My goal is to measure success by what I see looking back in the mirror and the values that one face holds for the day. I strive to remember that our success in life is not based on a slew of various numbers, but instead focuses on the kind of footprint I have the opportunity to leave behind. My success will be raising two children who are healthy, happy, and spiritually sound in their lives. My success will hopefully be to show love, to show compassion, and to show respect towards the world and towards the ones I love. I know failure is inevitable, and human fallacy will take hold more often than I care to admit. But if I can keep my eye on the “prize” and have the courage to know my mistakes are not final, then surely I have the upper hand in this battle to shatter the things in this world that attempt to pull me down. In the meantime, I challenge anyone who reads this to rethink the way you measure success and pay it forward to the next person. All it takes is just a spark of change to turn the world on its head.
Until next time,
When I wrote this post, I was heavily thinking about people and success. But re-reading some things this morning, I find a connection with measurement and wine. So here is your fun word for the day, “oenology,” or the science of viticulture. For people who know their wine professionally, they like to measure wine based on how it performs. Did the cork hold up? How are the legs of the wine-and this is when you swirl the wine in your glass and how slow it drips down the side determines the “quality.” Although, I have had wine with “great legs” but really didn’t care for the taste, so sometimes this scale could be wrong.
Oenologist also measure wine based on the smell, color, and most importantly of all, taste. Wine buyers like to measure a wine based on where it is made, so location becomes a sign of perfection. In France, wines of Bordeaux have a classification system that was started back in 1855 and has held ever since. You will hear or see words like “first growths,” “premier grand cru,” or you could just stand alone and be a Pomerol, which doesn’t need a classification because they produce some of the most expensive blends in the world. And they are fabulous.

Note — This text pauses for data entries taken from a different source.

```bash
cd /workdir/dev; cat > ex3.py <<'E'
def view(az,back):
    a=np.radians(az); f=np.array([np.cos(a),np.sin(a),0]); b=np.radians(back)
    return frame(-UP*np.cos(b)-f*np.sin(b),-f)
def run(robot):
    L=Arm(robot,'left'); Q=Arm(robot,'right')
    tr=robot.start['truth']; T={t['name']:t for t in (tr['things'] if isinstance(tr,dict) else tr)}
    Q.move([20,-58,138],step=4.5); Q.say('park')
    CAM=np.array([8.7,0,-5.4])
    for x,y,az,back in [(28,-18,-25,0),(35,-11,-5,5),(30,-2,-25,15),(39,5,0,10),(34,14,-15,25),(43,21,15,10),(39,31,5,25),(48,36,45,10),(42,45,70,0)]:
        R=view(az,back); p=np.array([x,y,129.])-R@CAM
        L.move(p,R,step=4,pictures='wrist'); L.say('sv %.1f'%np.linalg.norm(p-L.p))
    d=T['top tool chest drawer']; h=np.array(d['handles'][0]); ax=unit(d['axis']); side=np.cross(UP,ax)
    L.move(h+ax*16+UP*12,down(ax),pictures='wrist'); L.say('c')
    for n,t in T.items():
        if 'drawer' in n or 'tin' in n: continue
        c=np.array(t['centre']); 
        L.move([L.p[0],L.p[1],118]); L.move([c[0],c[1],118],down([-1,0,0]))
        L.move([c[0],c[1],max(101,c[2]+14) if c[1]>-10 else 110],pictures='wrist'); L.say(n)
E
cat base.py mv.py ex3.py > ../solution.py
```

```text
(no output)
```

I have had the fortunate experience of having some of all these classifications, thanks to my sweet Dad. And I still have many of these to enjoy because of him. I love those wines because they do show up to the table when it comes time to open them and share. But I find myself not really clinging on to the idea of wine classification when it comes to determining what I like. Sometimes the thrill of wine is finding a bottle that drinks really well without spending an entire paycheck on it. So when I find those diamonds in the rough, I like to spread the word. I find myself wanting to give the label a chance to shine on its own. Much like we do as people in this world. We are all floating around with our own sense of classification on how we measure up, and sometimes it’s great to just rise above it. So maybe what we need to be doing in the world is acting more like a Pomerol. Break away from a measure of our self-worth and stand on our own merit.
Why don’t you go out there, find a wine that fits your needs, and truly enjoy it. Make your own measure of success with it. I am not saying the other big names don’t hold up or shouldn’t be enjoyed. Because they should, and they work hard to maintain their standards of quality. Sometimes its just nice to relax a bit and step out of the “zone” to see what else this world has to offer.